Il progetto chiavi in mano realizzato da Atlas Copco è basato su un’architettura modulare, per avere un impianto flessibile, affidabile ed energeticamente efficiente, che riduce al minimo i funzionamenti a vuoto. La richiesta di aria compressa ad alta pressione, a seconda dei formati prodotti delle diverse linee, varia da un minimo di 500 m3/h a un massimo di 3000 m3/h. Per questo è stato proposto un serbatoio di bassa pressione che disaccoppia le due sezioni di compressione rendendo le singole macchine perfettamente indipendenti fra loro, dando una maggiore flessibilità di esercizio e la possibilità di alimentare anche una linea in bassa pressione. Nello specifico sono stati installati due compressori bistadio a vite oil free ZR200-10-50, raffreddati ad acqua con essiccatore ad assorbimento integrato per una compressione fino a 10 bar, e due booster 2DX2-110 Oil Free a pistoni orizzontali e contrapposti. I compressori ZR e i booster DN sono delle unità Plug&Play di semplice installazione e che non necessitano di particolari opere civili.

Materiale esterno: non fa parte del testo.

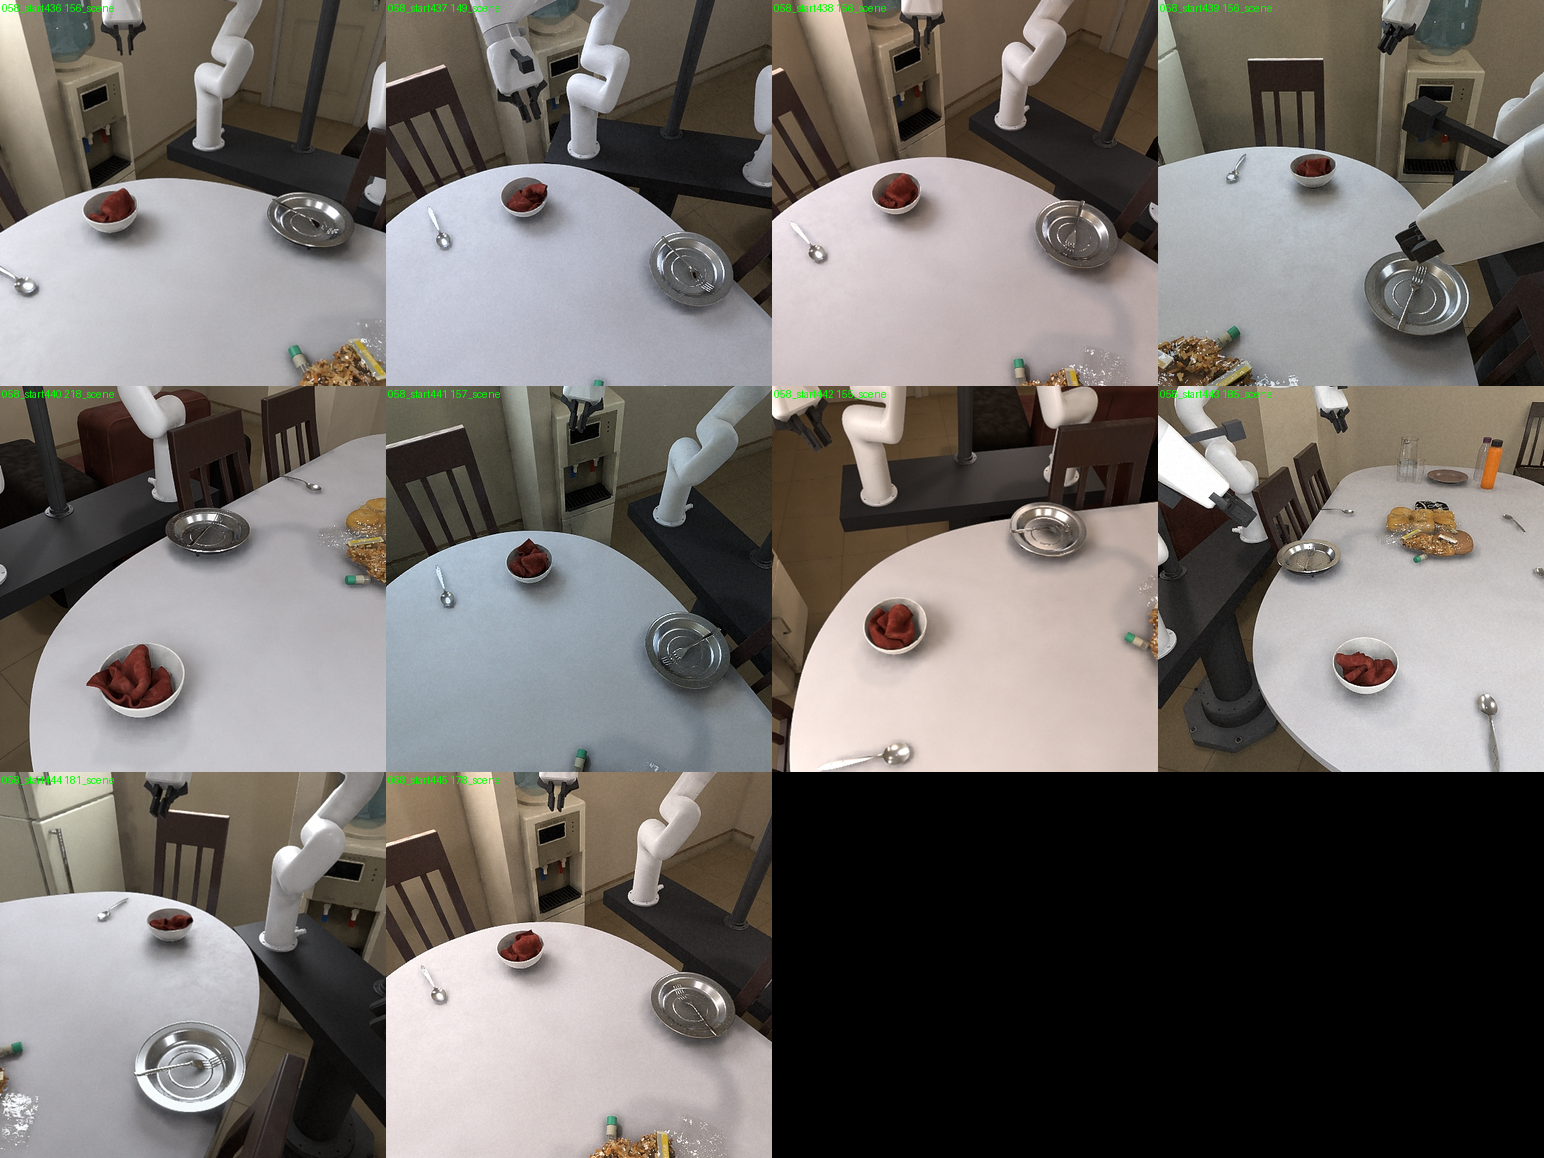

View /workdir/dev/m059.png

L’impianto elabora una portata totale di 3.000 m3/h ad una pressione di 32 bar per alimentare due linee di soffiatrici, ed una portata in bassa pressione di 400 m3/h, di servizio. La nuova fornitura si aggiunge alle macchine Atlas Copco già operative da tempo nello stabilimento: un compressore ad inverter ZR160 con relativo booster ed un compressore ZT37. Grazie all’innovativo sistema di supervisione installato, comprendente un PLC e sistemi di misura, è possibile monitorare le portate e le pressioni, i consumi energetici, lo stato di funzionamento di ogni macchina e il consumo dell’intera centrale. Da remoto il cliente ha la possibilità di visualizzare l’andamento dell’impianto in tempo reale, scaricare report su diversi orizzonti temporali e verificare se sono presenti degli allarmi.
“Le Fonti S. Giorgio hanno una lunga storia di purezza da mantenere anche grazie al risparmio energetico. L’energia è infatti un bene prezioso, e gestire al meglio i consumi è un vantaggio sia per chi la utilizza, che può risparmiare sui costi, sia per l’intero sistema ambientale. Quando le aziende si trovano in un territorio così particolare, è doveroso rispettare le risorse e proteggere l’ambiente”, afferma la Dottoressa Gabriella Meloni, Amministratrice di Sarda Acque Minerali.
“Atlas Copco è stata la prima azienda produttrice a ricevere la certificazione “Class Zero” relativa alla normativa ISO 8573-1 che definisce gli standard di purezza dell’aria compressa relativamente alla presenza di particelle di acqua e olio”, afferma Elena Marazzi Product Marketing Manager Atlas Copco, ”a questo si aggiunge che i progettisti Atlas Copco studiano centrali di aria compressa in grado di ottimizzare i consumi energetici”.